LbAV hatte berichtet: Das Board of Supervisors der EIOPA hat am 1. Oktober die Stelle des Executive Director der Behörde öffentlich ausgeschrieben, da es den Spanier Carlos Montalvo zurück in die Heimat zieht.

 

Nun hat das Board Fausto Parente, den derzeitigen Head of Supervisory Regulation and Policy Directorate bei der italienischen Versicherungsaufsicht IVASS als Nachfolger berufen. Die noch notwendige Bestätigung durch das Europäische Parlament kann als Formalität gelten.

 

Die Amtszeit des Executive Director der EIOPA beträgt fünf Jahre und kann einmal verlängert werden.

 

 

Deutscher Bundestag (27. Januar): „Rentner von Beiträgen möglichst entlasten.“

 

LbAV hatte berichtet: Die Fraktion Die Linke im Bundestag hat eine öffentliche Anhörung zur Doppelverbeitragung durchgesetzt. Diese hat am Mittwoch stattgefunden, und der Bundestag berichtet von dem Verlauf (Auszüge):

 

Gesundheits- und Sozialrechtsexperten plädieren dafür, doppelte Beitragszahlungen zur GKV im Rahmen der bAV möglichst zu verhindern. Anlässlich einer Anhörung des Gesundheitsausschusses in Berlin gaben Sachverständige zu Bedenken, dass die Doppelverbeitragung für die Stärkung des Drei-Säulen-Modells von gesetzlicher, privater und betrieblicher Altersvorsorge nicht hilfreich sei. Anlass für die Anhörung war ein Antrag der Fraktion Die Linke mit der Forderung, die doppelte Beitragszahlung auf Direktversicherungen und Versorgungsbezüge zu beenden.

 

In ihrem Antrag schreiben die Abgeordneten, seit einer gesetzlichen Änderung 2004 (GKV-Modernisierungsgesetz) unterlägen die aus einer Direktversicherung als Kapitallebensversicherung erbrachten Versorgungsbezüge der vollen Beitragspflicht in der GKV, die von den Rentnern allein zu tragen sei. Die Beiträge fielen oft auch dann an, wenn zuvor auf die erbrachten Versicherungsbeiträge schon GKV-Beiträge abgeführt worden seien.

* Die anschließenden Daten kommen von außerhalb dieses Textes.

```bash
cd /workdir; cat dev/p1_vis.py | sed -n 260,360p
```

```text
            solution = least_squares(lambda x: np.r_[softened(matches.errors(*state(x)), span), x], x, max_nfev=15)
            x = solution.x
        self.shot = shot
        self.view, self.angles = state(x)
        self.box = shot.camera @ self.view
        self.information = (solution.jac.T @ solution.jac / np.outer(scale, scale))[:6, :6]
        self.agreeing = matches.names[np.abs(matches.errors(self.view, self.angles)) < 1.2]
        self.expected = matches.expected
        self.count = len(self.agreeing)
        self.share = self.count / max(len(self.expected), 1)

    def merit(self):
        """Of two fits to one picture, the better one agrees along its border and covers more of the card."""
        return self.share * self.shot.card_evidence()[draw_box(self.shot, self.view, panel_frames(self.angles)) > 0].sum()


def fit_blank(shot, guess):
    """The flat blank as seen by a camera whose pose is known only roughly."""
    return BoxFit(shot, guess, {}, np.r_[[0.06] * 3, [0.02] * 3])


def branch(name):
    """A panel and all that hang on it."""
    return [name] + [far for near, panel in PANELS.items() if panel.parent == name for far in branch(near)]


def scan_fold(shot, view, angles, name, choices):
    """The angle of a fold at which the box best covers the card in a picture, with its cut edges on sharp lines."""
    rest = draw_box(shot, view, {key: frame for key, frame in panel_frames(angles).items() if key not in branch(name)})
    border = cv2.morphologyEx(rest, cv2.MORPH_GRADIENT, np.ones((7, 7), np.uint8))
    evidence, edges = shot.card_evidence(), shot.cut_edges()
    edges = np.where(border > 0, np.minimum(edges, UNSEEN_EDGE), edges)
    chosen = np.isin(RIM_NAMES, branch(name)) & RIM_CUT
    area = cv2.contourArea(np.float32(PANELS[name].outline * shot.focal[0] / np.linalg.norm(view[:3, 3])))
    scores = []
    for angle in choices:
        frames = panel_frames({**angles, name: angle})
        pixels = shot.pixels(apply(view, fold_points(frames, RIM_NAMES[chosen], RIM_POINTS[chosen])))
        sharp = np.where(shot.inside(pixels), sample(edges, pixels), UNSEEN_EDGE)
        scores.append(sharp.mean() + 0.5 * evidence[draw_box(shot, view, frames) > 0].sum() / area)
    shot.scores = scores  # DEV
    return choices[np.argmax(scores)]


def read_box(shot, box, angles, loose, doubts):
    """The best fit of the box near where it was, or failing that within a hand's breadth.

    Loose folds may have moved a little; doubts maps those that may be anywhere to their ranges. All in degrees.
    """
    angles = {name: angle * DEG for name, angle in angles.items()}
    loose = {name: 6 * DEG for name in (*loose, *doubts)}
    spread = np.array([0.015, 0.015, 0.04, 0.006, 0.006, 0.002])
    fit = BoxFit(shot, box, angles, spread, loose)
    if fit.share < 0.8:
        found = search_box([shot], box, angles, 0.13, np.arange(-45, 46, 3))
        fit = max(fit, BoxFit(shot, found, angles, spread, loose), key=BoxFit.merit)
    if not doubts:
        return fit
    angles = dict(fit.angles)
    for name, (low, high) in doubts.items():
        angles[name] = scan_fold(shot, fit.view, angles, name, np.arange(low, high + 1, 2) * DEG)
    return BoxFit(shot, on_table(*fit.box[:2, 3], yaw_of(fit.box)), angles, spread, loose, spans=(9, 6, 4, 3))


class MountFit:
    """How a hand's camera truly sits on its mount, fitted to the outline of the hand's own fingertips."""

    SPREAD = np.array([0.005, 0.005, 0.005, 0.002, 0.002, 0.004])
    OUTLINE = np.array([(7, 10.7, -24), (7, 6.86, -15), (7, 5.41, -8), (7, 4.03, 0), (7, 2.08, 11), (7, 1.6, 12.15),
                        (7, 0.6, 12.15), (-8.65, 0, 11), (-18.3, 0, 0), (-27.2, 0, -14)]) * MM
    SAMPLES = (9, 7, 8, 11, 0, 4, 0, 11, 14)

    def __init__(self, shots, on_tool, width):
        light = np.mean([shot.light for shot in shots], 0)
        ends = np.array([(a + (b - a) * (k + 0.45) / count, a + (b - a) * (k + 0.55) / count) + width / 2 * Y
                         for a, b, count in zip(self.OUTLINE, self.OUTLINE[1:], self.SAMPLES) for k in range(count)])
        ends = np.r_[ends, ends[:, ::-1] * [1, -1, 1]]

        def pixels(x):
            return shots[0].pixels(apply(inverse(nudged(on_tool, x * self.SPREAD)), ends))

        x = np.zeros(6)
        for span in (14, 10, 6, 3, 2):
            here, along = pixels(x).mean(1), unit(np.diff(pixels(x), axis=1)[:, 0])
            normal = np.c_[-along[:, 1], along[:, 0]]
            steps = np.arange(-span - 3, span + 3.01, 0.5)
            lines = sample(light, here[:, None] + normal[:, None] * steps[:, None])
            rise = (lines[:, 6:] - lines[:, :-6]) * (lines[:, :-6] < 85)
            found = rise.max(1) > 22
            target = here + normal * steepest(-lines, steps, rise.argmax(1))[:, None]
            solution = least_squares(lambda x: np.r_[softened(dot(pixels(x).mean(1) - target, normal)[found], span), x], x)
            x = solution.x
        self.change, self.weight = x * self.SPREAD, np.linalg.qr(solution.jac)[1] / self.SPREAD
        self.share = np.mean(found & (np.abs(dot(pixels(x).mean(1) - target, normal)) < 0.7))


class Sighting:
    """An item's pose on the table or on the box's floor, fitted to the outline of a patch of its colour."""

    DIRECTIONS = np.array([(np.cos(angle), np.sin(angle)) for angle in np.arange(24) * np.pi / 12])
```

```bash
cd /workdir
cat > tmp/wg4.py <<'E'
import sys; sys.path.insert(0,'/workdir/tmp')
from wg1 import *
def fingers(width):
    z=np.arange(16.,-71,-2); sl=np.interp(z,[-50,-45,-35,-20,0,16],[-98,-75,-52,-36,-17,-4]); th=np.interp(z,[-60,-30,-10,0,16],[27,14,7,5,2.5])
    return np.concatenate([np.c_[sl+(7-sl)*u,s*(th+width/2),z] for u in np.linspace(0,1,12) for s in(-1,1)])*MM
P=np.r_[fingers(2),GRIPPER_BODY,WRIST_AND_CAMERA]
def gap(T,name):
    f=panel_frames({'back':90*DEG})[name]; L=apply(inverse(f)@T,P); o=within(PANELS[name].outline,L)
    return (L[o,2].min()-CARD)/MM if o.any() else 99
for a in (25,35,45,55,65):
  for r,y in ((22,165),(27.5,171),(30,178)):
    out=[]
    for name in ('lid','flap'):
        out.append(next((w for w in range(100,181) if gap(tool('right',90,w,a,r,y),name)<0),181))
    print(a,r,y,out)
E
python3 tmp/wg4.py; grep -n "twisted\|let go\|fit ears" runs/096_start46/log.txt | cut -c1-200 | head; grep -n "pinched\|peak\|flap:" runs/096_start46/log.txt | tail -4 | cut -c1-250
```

Im Ergebnis müssten Millionen von Versicherungsnehmern auf ihre Lebens- oder Rentenversicherungen doppelte Krankenversicherungsbeiträge zahlen. Die Betroffenen fühlten sich zurecht betrogen.

 

[…] Der Sozialverband Deutschland (SoVD) wies in seiner Stellungnahme auf das 'beitragsrechtliche Sonderopfer' hin, das von Rentnern mit Versorgungsbezügen verlangt werde. Hier gebe es 'lange überfälligen gesetzgeberischen Korrekturbedarf'. Das grundlegende Problem seien nicht die Doppelverbeitragung der Direktversicherungen und Versorgungsbezüge, sondern die Beitragshöhe und die Frage, wer den Beitrag trägt. Bei der gesetzlichen Rente übernehme die Rentenversicherung die Hälfte des allgemeinen GKV-Beitragssatzes. Eine solche Entlastung gebe es bei den Versorgungsbezügen nicht.

 

Bis 2004 hätten die Rentner nur die Hälfte des Beitragssatzes zahlen müssen, seither jedoch den vollen Satz. […]

 

Nach Ansicht des Sozialverbandes kann der jetzige Missstand durch die Rückkehr zur hälftigen Beitragspflicht aus den Versorgungsbezügen beseitigt werden. […]

 

Der Arbeitgeberverband BDA hält die Forderung der Linken ebenfalls für richtig und folgerte: 'Daher sollten tatsächlich vorliegende Fälle von Doppelverbeitragungen, insbesondere im Rahmen der Riesterförderung bei bAV, beseitigt werden'. So würden derzeit 'bei Inanspruchnahme der Riesterförderung innerhalb der bAV sowohl die Beiträge als auch die späteren Leistungen mit Kranken- und Pflegeversicherungsbeiträgen belastet'.

 

Bei Direktversicherungsverträgen und Pensionskassenzusagen, die vor dem Jahresende 2004 begonnen hätten, könne es auch zu einer Doppelverbeitragung kommen, jedoch dürfte dies 'eher ausnahmsweise als regelmäßig der Fall sein'. Belastbare Daten, wie viele Verträge von einer doppelten Beitragspflicht betroffen sind, erklärte der Arbeitgeberverband, fehlten allerdings. Eine gesetzliche Korrektur dürfte zudem angesichts der großen Zeiträume, um die es gehe, schwierig werden. Auf dieses Problem machten auch andere Experten aufmerksam.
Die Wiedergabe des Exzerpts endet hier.